Much of Florida’s gasoline comes from refineries in Texas, Louisiana and Mississippi. So an interruption to the supply line there has a direct impact on prices here. However, Florida is not alone. This region is a major source of gasoline in the United States, accounting for more than 45% of total U.S. petroleum refining capacity. This storm reportedly impacted a little more than half of refinery capacity in the Gulf Coast region.
Although there is not currently a gasoline supply shortage, concerns about reductions in gasoline production caused fuel prices to climb. Crude oil prices rose nearly 3% last week, reaching $61.14 per barrel. Wednesday’s settlement was the highest since January 2020. Wholesale gasoline prices jumped 7% last week, reaching a level not seen since July 2019.

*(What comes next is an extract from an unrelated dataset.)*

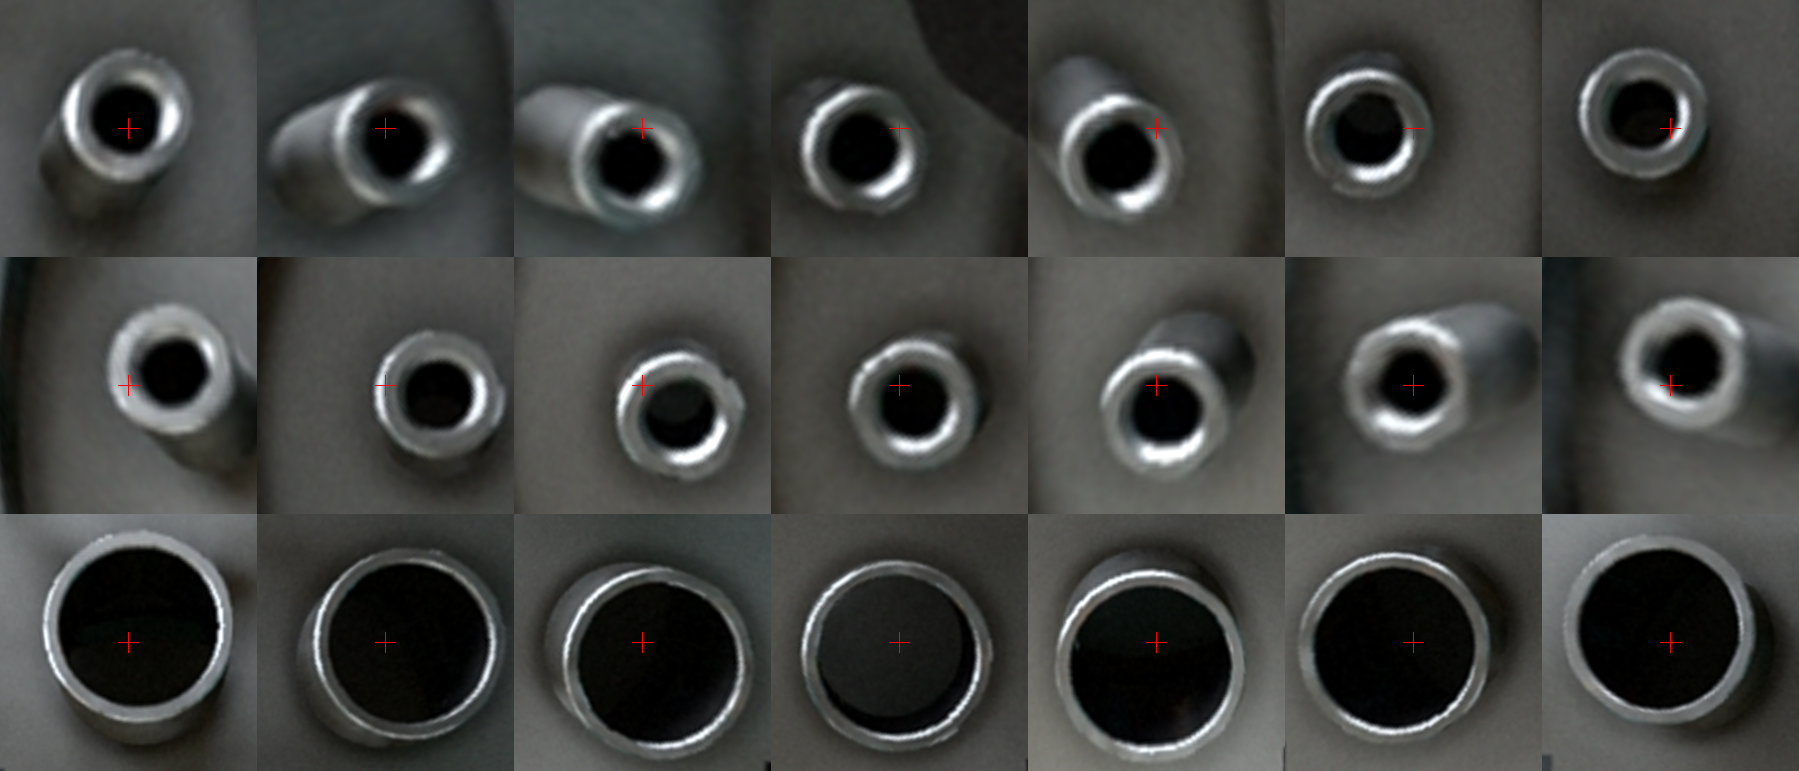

On average, Florida gas prices jumped 15 cents last week. Drivers are now paying an average price of $2.61 per gallon. That’s the highest daily gas price average since July 2019.
“This pump price hike is similar to what you’d expect if a hurricane struck the gulf coast region,” said Mark Jenkins, spokesman, AAA – The Auto Club Group. “Just like the aftermath of a hurricane, workers are working to return to normal operations. Any reports of extended downtime or significant supply impacts could cause another round of rising prices.”
- Most expensive metro markets – West Palm Beach – Boca Raton ($2.71), Fort Lauderdale ($2.64), Ocala ($2.63)
- Least expensive metro markets – Panama City ($2.52), Crestview-Fort Walton Beach ($2.54), Pensacola ($2.57)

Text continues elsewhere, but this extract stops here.